Tuesday, August 02, 2011

Writing Reviews

Hooper, B. (2010). Writing reviews for readers' advisory. Chicago: American Library Association.

I've been poking through the professional collection at my library, which happens to reside in my office. I already reviewed "Crash Course in Reference," and now I've moved on to an area where I can use all the help I can get: reader advisory. I'm not bad at's just not an area of service that comes easily to me.

The main reason I chose this book, though, is because writing book reviews always feels like a chore to me. As a smart librarian - Kathryn Bergeron of the blog Reference Counterculture wrote recently, the reason she writes a lot of read-alike posts is because she hates doing them, and the best way to get over that hatred is to do it. I agree. I hate writing book reviews because I'm not that good at it. I will never get better unless I write more reviews. My library has a staff choices blog, and I try to write one a month. I also write a "what I've been reading" post monthly for this blog. I'd like to get better at it.

That's where this book comes in. The author is a reviewer for Booklist. He gives advice on how to write good reviews. It's a tiny book with practical advice. It's very easy to get through, and includes lots of examples. The best pieces of advice I picked up from this book are:

1. Every book review should tell the reader what the book is about and how good it is. Sounds simple, right? Here's how you do that:

2. Read critically, not just for enjoyment. Really pay attention to characters, plot, theme, setting, and writing style.

3. Be lively in your reviews. Use humor where appropriate. Match the mood of your review to the mood of the book.

4. Be critical, not cranky.

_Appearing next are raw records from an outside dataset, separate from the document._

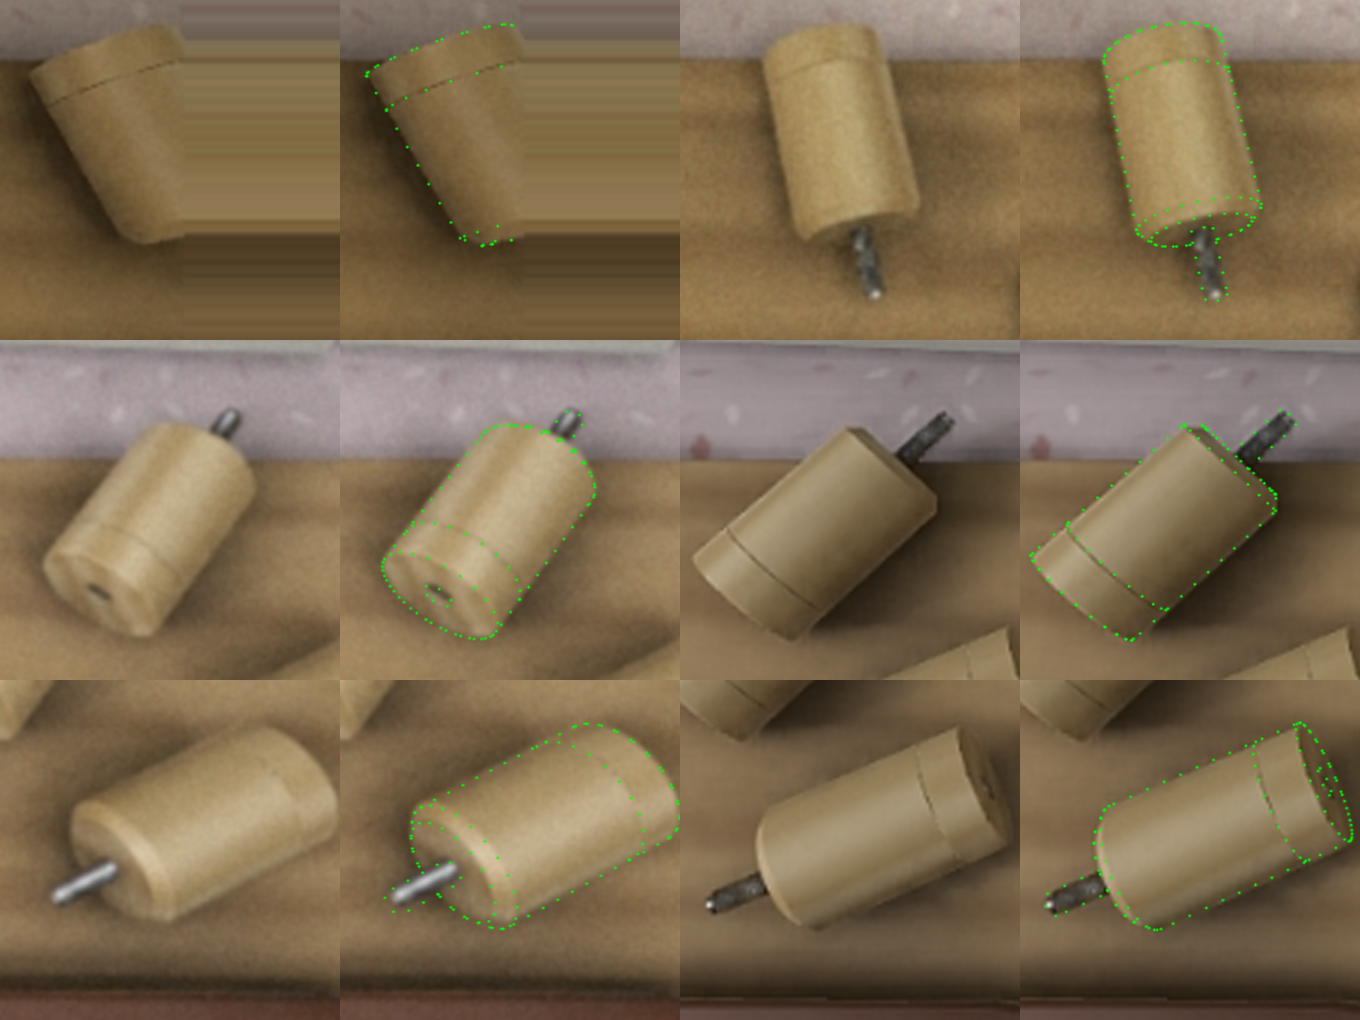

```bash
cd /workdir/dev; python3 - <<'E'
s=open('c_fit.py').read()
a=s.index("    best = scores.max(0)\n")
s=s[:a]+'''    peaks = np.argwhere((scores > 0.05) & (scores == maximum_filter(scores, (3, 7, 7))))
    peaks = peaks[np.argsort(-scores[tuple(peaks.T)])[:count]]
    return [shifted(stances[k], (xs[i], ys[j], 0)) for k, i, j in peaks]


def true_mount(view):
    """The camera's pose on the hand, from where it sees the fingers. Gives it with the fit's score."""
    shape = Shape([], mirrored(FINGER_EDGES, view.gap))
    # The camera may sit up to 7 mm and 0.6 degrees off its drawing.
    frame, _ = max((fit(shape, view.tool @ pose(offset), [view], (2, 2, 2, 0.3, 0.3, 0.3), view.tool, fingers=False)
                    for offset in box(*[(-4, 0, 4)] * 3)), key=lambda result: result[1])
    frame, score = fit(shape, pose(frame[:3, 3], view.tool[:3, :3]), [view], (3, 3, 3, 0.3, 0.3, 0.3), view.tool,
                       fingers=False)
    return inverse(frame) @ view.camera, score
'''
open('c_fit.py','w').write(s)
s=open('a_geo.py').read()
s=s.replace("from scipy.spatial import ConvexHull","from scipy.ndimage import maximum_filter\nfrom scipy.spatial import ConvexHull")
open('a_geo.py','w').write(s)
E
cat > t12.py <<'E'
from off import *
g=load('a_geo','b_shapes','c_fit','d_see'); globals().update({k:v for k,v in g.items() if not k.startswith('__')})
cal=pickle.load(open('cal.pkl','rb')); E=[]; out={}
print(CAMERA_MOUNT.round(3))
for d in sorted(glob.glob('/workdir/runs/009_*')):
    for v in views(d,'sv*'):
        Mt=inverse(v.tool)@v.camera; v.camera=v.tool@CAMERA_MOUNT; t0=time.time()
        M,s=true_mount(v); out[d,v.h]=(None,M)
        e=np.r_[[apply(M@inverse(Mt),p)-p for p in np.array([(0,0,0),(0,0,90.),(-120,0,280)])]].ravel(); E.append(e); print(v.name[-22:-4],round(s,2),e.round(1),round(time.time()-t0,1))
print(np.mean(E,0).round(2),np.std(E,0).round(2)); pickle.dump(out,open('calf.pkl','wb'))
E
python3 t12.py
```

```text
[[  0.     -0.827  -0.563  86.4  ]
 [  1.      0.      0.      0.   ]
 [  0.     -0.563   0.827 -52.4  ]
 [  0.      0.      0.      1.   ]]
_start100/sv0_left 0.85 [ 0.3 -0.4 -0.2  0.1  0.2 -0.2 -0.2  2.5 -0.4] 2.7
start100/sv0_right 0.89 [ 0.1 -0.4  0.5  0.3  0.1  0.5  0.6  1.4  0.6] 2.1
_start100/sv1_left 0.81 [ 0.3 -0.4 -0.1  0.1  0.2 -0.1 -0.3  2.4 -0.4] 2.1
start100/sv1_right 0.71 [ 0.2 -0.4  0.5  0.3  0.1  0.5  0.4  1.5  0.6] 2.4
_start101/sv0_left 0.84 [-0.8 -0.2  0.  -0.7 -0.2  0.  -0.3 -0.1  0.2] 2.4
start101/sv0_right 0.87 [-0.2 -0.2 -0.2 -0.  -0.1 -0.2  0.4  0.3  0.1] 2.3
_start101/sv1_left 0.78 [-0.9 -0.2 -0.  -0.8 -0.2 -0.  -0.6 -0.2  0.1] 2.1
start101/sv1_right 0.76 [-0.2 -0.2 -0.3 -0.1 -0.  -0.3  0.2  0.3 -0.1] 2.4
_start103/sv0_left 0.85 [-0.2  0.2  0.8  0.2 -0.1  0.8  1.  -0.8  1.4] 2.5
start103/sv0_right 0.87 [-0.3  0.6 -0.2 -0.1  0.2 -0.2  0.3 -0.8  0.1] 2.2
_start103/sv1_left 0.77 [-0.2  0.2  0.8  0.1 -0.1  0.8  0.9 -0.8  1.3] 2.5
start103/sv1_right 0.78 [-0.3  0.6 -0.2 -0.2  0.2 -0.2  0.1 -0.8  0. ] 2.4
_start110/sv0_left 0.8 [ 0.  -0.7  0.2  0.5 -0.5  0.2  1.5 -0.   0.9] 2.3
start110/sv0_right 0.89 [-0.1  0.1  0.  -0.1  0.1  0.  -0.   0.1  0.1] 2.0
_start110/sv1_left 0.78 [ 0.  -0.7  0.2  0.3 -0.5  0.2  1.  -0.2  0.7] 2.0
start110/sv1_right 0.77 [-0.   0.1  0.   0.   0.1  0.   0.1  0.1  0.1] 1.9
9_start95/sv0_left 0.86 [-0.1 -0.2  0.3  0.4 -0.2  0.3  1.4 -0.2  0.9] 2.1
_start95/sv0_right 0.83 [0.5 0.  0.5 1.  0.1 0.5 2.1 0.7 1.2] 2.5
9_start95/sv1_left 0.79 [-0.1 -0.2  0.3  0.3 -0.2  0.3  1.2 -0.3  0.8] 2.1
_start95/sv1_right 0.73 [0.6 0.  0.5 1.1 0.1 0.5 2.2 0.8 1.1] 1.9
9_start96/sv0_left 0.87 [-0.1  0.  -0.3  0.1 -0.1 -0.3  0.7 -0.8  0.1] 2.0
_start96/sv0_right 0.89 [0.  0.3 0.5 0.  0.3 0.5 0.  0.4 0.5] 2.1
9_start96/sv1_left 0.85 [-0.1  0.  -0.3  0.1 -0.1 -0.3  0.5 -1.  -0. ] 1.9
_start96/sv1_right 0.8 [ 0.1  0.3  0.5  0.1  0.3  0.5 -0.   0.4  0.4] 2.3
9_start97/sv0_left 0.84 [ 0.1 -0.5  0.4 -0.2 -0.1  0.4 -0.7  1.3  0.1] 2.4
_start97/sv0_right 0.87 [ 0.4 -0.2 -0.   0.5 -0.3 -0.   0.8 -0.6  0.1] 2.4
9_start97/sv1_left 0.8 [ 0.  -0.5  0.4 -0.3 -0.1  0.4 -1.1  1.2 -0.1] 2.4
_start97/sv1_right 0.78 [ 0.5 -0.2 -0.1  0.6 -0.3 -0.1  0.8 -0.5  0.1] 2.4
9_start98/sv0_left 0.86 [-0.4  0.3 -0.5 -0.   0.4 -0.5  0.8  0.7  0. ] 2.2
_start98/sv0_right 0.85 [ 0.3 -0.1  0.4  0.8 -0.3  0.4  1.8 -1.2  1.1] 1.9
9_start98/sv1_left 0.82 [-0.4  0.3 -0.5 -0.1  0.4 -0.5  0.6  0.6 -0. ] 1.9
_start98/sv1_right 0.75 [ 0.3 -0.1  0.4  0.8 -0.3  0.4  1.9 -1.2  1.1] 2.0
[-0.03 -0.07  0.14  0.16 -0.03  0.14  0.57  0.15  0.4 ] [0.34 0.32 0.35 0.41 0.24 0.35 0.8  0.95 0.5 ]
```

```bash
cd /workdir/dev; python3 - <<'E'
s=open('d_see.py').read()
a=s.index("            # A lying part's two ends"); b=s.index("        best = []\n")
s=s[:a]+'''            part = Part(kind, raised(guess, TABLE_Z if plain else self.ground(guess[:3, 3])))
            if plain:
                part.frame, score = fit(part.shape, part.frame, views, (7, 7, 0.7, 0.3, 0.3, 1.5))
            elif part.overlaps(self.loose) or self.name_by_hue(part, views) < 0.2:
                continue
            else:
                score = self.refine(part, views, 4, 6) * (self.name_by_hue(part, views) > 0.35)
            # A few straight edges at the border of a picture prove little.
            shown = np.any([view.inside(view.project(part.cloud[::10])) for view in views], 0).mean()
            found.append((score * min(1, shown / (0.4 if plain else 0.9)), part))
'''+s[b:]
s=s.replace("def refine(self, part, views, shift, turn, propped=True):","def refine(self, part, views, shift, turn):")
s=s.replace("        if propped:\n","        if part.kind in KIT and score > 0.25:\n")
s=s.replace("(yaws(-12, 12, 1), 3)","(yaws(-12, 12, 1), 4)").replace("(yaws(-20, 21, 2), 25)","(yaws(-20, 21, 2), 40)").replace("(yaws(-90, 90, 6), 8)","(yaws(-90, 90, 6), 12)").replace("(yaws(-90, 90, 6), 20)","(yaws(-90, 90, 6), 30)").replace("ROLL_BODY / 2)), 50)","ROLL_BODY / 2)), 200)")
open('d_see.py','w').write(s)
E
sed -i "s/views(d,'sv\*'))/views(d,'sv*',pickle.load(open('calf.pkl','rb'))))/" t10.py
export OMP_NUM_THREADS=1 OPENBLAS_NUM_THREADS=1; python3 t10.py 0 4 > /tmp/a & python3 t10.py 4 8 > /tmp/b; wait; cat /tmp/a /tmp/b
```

If you have an opinion, share it. If that opinion is negative, that's ok, but be constructive and back up your point with examples. You can't just say "worst book ever" without explaining why.

5. Be generous. You can write a negative review, but if the book has any redeeming qualities, point them out.

6. Remember that you are reviewing someone else's work. They are the star here, not you. Don't overwrite and try to put the focus on yourself and your writing. Put the focus on the book. That's what the point of a book review is.